Exporters sold a net 26.1 million bushels of corn in the week ending August 21, with most of that being new-crop sales. The 2013-14 marketing year ends on August 31, leaving little time for loading out any old-crop purchases. As such, we’re seeing some rolling of previous sales, with old-crop corn sales down a net 1.3 million bushels. Most notably, “unknown destinations” reduced 6.8 million bushels of old-crop purchases, while buying 2.8 million bushels of new-crop corn.

Old-crop corn sales for the marketing year total 1.916 billion bushels, up 1.164 billion bushels or 155% from the previous year, but still down slightly from USDA’s target of 1.920 billion. The total likely doesn’t include some USDA donations that could push us over the target, but exporters typically oversell the target by a fair amount, with the surplus bushels then rolled over to the new-crop.

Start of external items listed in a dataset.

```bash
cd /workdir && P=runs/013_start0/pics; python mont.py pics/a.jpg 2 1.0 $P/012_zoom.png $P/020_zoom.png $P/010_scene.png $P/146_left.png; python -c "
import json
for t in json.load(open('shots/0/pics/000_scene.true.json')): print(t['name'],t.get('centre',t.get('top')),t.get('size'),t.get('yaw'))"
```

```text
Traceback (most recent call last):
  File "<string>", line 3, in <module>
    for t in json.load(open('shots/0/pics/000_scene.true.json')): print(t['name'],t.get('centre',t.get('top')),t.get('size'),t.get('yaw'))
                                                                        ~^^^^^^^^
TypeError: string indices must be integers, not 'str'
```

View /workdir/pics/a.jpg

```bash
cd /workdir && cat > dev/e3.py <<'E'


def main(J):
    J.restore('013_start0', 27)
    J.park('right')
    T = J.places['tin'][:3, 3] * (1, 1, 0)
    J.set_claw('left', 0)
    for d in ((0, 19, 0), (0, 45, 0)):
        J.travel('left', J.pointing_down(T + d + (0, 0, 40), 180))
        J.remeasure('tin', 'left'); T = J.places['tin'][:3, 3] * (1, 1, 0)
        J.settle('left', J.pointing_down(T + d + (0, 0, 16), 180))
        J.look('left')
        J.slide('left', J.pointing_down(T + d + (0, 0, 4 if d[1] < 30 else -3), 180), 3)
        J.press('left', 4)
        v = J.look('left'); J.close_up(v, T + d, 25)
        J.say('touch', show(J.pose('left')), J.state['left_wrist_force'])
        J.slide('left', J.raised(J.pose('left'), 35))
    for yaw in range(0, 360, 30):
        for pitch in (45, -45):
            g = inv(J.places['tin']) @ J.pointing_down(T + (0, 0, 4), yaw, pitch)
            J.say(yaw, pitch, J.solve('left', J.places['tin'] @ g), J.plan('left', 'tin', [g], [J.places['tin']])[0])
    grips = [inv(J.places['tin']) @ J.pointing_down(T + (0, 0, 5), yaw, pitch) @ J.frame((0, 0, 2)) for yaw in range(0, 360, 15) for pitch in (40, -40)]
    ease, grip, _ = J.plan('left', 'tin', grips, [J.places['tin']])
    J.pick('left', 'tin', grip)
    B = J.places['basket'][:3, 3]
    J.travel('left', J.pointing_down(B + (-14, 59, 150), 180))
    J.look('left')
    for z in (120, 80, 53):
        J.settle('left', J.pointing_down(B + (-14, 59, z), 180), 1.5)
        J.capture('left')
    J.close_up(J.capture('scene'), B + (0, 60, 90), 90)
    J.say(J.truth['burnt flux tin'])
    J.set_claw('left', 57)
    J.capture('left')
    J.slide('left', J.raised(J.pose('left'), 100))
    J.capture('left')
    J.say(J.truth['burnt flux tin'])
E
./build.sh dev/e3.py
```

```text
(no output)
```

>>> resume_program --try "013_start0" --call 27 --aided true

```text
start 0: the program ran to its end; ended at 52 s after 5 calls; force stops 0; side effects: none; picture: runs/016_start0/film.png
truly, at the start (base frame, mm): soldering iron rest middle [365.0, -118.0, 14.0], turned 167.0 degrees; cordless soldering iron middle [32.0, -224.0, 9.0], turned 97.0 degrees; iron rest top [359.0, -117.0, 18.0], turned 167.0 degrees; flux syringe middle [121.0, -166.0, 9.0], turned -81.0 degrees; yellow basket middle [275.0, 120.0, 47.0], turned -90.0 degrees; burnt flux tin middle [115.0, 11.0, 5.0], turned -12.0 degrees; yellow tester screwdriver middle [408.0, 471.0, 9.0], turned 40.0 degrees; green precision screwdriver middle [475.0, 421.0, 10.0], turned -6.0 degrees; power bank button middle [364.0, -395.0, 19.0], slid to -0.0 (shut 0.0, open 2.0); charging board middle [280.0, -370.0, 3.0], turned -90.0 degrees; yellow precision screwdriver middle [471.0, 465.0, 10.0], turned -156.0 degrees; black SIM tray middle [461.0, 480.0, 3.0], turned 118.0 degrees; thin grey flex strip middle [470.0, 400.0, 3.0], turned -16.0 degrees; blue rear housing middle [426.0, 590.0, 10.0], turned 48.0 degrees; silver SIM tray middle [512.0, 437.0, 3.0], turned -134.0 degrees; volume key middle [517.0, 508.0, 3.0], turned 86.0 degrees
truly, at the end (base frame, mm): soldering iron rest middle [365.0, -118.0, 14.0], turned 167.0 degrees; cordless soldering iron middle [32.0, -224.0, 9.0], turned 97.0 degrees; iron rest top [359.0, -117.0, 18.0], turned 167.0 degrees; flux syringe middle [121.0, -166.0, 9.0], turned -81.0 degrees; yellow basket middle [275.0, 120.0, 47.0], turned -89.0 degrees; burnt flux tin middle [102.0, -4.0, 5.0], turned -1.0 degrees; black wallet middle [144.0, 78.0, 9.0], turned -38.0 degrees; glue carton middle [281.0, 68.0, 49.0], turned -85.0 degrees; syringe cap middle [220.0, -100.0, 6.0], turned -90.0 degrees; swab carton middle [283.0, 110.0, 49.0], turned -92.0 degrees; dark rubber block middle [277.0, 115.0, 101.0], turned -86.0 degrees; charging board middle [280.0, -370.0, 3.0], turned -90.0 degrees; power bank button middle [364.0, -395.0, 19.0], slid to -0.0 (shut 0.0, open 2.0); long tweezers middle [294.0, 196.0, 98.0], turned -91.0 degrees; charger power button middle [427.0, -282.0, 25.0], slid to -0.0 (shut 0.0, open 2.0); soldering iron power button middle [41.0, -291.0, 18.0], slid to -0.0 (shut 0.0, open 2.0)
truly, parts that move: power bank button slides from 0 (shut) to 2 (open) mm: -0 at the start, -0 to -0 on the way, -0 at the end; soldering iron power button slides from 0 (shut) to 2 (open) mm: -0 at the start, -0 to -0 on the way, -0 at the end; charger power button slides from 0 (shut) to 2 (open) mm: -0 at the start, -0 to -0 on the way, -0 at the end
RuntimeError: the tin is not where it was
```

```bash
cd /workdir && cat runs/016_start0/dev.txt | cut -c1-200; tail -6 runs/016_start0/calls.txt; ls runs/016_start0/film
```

 Grain sorghum sales during the week totaled a net 8.3 million bushels, which is the sum of net cancellations of 0.4 million bushels of old-crop and purchases of new-crop of 8.6 million bushels. China bought 1.8 million bushels of old-crop and 8.5 million bushels of new-crop grain sorghum during the week ending August 21, while “unknown destinations” reduced previous purchases of old-crop by 2.2 million bushels. Actual shipments during the week totaled 6.4 million bushels, all destined for China.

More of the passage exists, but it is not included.